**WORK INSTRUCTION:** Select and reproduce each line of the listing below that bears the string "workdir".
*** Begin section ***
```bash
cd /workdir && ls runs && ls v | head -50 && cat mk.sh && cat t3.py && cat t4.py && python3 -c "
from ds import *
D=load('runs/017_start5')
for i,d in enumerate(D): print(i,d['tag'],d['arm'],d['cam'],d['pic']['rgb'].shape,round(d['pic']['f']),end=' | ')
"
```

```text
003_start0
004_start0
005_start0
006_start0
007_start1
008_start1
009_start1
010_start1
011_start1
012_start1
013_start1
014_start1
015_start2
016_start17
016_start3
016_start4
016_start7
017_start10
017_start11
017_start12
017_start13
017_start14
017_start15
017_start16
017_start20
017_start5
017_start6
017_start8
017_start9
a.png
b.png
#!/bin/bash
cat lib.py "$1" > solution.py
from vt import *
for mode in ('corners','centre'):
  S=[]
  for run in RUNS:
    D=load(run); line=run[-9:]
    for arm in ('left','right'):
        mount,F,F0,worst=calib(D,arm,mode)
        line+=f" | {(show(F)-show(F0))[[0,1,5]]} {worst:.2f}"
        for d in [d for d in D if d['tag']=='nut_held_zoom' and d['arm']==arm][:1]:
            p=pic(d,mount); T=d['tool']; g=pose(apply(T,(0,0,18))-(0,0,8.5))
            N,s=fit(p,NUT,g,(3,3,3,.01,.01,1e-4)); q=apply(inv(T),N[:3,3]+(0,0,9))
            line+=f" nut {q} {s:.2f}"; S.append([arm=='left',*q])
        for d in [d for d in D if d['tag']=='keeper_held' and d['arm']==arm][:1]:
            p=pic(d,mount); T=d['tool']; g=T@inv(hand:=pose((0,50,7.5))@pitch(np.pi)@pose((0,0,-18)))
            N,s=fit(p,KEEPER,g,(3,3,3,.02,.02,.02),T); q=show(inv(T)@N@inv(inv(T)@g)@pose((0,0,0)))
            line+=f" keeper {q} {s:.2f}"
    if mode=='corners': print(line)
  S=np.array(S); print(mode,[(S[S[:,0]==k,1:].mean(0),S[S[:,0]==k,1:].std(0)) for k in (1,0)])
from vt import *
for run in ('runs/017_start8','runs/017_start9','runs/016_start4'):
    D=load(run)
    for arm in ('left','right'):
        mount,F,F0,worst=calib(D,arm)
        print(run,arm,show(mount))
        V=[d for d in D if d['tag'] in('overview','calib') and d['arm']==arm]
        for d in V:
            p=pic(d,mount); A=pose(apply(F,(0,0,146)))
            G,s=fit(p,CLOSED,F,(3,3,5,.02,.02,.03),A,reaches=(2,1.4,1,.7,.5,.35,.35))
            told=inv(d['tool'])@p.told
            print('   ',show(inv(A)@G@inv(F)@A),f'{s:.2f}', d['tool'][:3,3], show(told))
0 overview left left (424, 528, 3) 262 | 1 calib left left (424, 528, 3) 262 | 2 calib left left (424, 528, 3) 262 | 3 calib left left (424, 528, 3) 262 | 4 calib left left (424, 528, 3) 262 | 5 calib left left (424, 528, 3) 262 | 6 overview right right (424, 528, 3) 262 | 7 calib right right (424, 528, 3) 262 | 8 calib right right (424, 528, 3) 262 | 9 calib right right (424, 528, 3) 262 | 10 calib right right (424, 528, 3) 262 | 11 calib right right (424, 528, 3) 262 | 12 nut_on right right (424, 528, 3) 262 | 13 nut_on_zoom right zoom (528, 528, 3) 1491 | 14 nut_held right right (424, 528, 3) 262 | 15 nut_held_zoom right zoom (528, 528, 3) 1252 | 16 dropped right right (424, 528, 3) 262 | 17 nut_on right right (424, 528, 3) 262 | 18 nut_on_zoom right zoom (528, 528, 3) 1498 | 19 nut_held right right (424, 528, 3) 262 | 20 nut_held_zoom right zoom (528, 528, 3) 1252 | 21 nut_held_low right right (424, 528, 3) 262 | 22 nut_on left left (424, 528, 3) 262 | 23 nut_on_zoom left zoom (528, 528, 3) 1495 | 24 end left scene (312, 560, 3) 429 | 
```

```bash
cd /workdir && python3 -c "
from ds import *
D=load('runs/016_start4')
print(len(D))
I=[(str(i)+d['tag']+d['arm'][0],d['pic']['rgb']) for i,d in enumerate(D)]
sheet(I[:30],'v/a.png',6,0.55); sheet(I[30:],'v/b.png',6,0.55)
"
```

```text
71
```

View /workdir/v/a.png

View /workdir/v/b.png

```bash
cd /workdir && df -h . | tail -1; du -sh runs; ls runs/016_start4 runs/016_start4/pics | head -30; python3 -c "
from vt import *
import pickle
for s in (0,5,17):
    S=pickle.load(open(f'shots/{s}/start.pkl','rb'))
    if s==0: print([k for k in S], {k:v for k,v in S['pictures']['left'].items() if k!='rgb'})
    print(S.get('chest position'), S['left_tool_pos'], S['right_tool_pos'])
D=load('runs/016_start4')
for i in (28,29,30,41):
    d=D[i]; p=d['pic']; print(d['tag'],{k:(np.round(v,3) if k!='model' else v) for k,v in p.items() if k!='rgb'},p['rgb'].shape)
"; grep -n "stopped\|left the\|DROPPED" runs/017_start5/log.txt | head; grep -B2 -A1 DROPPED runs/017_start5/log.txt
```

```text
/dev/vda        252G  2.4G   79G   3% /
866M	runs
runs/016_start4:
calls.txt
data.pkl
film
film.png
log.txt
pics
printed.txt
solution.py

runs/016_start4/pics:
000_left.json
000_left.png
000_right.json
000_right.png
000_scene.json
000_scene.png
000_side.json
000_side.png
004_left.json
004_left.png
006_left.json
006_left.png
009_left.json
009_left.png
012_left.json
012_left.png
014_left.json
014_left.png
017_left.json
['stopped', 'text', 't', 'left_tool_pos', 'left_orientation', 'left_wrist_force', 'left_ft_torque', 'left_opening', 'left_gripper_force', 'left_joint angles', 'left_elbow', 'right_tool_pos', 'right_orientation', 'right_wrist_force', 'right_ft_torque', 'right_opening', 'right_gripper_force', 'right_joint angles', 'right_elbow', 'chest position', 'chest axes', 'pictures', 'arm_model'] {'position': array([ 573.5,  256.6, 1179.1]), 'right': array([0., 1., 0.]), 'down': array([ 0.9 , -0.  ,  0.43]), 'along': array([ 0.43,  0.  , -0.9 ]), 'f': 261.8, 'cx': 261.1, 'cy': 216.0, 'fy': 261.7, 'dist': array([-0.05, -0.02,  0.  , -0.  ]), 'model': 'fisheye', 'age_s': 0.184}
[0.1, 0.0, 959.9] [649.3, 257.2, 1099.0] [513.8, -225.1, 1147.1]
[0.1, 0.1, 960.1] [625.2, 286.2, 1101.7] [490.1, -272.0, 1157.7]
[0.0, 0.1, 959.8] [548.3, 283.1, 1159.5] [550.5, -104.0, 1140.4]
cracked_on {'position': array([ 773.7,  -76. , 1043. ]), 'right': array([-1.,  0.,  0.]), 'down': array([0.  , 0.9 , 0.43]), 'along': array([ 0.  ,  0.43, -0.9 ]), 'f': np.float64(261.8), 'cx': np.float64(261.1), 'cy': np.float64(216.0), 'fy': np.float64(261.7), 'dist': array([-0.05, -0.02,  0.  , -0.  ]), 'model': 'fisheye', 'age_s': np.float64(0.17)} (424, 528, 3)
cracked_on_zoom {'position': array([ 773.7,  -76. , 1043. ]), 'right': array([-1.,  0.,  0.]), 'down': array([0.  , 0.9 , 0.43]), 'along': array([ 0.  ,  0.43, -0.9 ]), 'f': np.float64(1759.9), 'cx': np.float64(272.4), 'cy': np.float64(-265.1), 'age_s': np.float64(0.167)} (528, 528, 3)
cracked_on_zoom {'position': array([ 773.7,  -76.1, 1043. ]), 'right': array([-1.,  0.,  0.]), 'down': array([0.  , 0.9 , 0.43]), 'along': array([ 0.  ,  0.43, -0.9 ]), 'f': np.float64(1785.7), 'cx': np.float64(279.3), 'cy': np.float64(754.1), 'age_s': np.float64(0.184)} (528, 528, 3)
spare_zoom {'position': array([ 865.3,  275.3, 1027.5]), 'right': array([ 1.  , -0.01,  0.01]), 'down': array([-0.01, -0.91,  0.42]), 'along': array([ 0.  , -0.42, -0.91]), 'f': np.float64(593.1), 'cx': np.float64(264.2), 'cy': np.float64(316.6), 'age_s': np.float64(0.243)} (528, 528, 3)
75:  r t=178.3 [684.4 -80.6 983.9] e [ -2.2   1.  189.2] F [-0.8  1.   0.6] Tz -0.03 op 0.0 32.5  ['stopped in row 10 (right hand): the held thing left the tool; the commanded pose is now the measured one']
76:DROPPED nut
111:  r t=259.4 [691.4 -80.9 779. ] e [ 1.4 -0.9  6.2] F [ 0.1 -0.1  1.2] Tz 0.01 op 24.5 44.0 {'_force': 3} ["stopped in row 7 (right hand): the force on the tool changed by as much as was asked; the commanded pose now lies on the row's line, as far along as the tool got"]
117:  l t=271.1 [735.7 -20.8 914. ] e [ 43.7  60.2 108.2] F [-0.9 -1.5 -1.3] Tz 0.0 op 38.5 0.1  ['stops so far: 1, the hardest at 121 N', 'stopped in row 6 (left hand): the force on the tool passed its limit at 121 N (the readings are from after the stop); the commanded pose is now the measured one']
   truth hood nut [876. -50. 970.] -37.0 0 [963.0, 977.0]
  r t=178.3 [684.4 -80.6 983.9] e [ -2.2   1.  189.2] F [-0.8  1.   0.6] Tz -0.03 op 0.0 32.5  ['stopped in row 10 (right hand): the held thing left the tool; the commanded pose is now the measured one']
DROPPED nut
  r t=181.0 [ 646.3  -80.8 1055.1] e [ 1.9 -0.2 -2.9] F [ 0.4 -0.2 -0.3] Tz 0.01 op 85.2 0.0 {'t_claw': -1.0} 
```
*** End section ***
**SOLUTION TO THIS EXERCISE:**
cd /workdir && ls runs && ls v | head -50 && cat mk.sh && cat t3.py && cat t4.py && python3 -c "
cd /workdir && python3 -c "
View /workdir/v/a.png
View /workdir/v/b.png
cd /workdir && df -h . | tail -1; du -sh runs; ls runs/016_start4 runs/016_start4/pics | head -30; python3 -c "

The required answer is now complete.